AES: I think that's absolutely right. And what I'll tell you on that front is, when I had the privilege of serving the city of Detroit as health director, one of the most important realizations I made was that all of the answers that the community needed were right there. And my job was to be able to facilitate the conversation between the public and the public service so that we could deliver those answers into results for real people. And I think that there is something beautiful about our democratic republic in so far as we believe in self-determinism in government, that we have this government of the people, by the people and for the people. And at core there is the people. And unfortunately sometimes, we haven't been as great at centering the people we want to serve and making sure that we're building our service institutions with empathy toward those folks and centered around those folks that that government is intended to serve and it's also invested in by. And so COVID-19 is going to have ramifications that we're just starting to appreciate. The ripples of this thing are going to extend for decades. And I hope that this is a moment where, as we are contending with this pandemic, we are recognizing how much we miss each other and how central people are in the dynamics of a dignified life. And we're also rethinking all of the ways that our institutions need to center people who we need to serve. And if we get this right, it's going to be because A, government is empowered to do the work we uniquely can do. And we shake the ways that large corporations have dominated so many of the public services that are now missing in action. But also because we rethink those public services around the people they're intended to serve in a way that justifies and demonstrates their value implicitly. And I think if we do this right, we can not only come out of this, but we can prevent anything like this from happening again.

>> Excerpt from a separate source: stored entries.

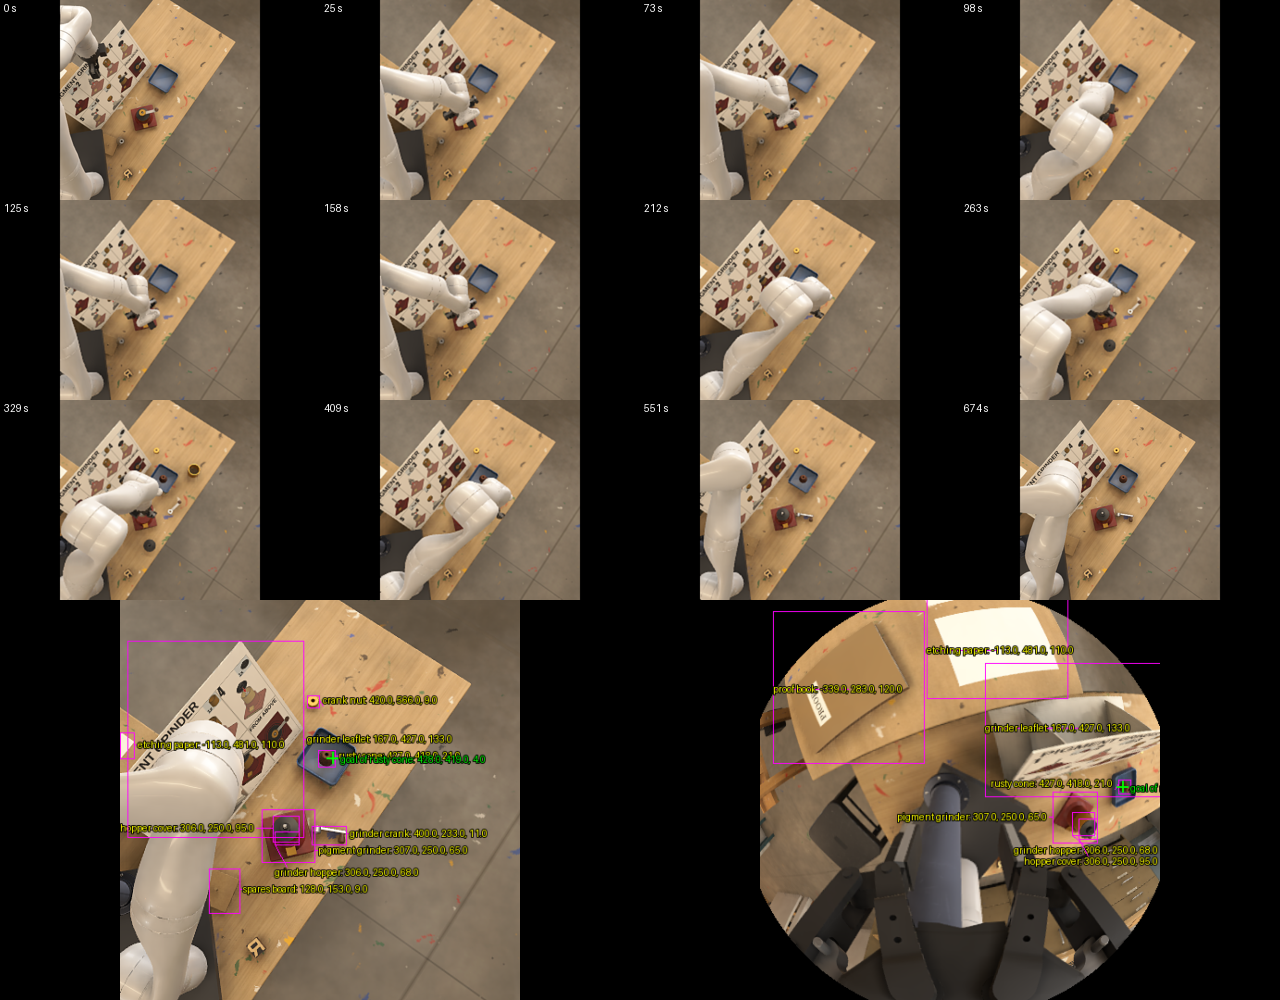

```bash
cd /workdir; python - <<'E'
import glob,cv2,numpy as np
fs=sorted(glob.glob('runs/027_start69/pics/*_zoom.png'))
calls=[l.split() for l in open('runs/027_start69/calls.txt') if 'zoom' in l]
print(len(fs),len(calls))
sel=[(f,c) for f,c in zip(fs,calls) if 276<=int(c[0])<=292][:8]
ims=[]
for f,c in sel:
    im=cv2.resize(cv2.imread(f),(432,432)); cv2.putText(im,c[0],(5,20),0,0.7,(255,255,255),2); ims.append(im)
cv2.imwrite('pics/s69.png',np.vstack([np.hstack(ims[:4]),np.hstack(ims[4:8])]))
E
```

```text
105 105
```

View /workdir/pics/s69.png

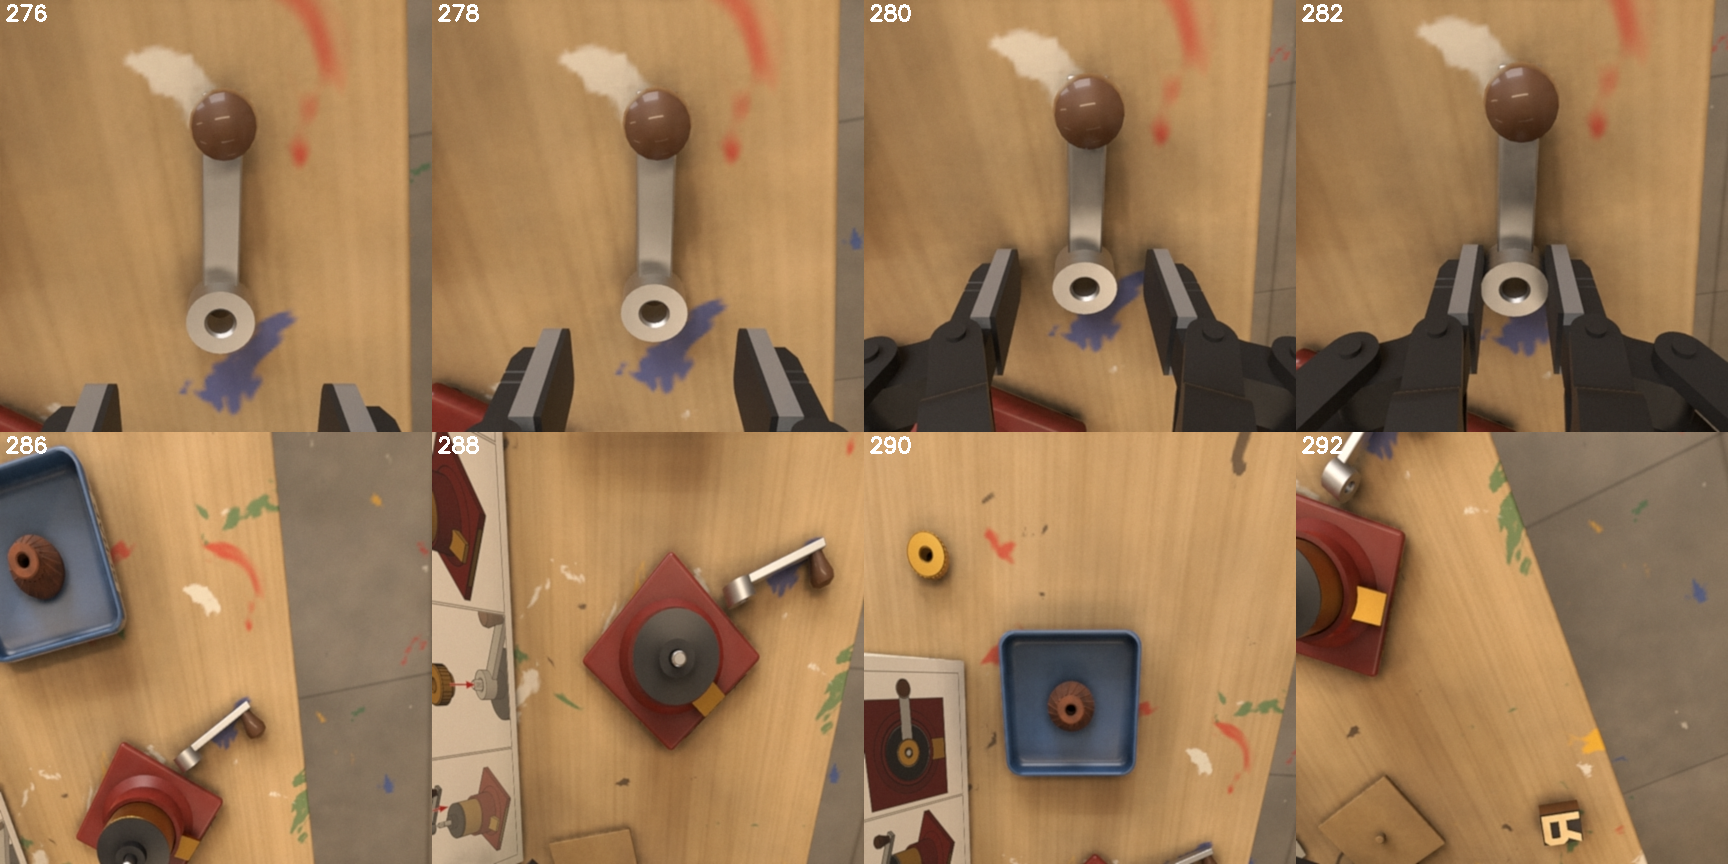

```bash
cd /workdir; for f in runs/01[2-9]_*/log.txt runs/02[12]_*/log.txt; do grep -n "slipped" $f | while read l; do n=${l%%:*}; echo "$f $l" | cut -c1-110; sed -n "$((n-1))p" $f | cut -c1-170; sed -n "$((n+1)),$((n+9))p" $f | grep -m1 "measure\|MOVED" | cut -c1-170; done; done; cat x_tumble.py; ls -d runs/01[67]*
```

KH: As you well know, there is a surge in interest and enthusiasm for the idea of national service coming from young people in particular, but you see that reflected in legislation making its way through Congress now. How important do you think it is that if indeed we do see a dramatic expansion of national service opportunities with a focus on public health and maybe even the creation of a dedicated public health corp, that we populate those efforts with people from the communities being served?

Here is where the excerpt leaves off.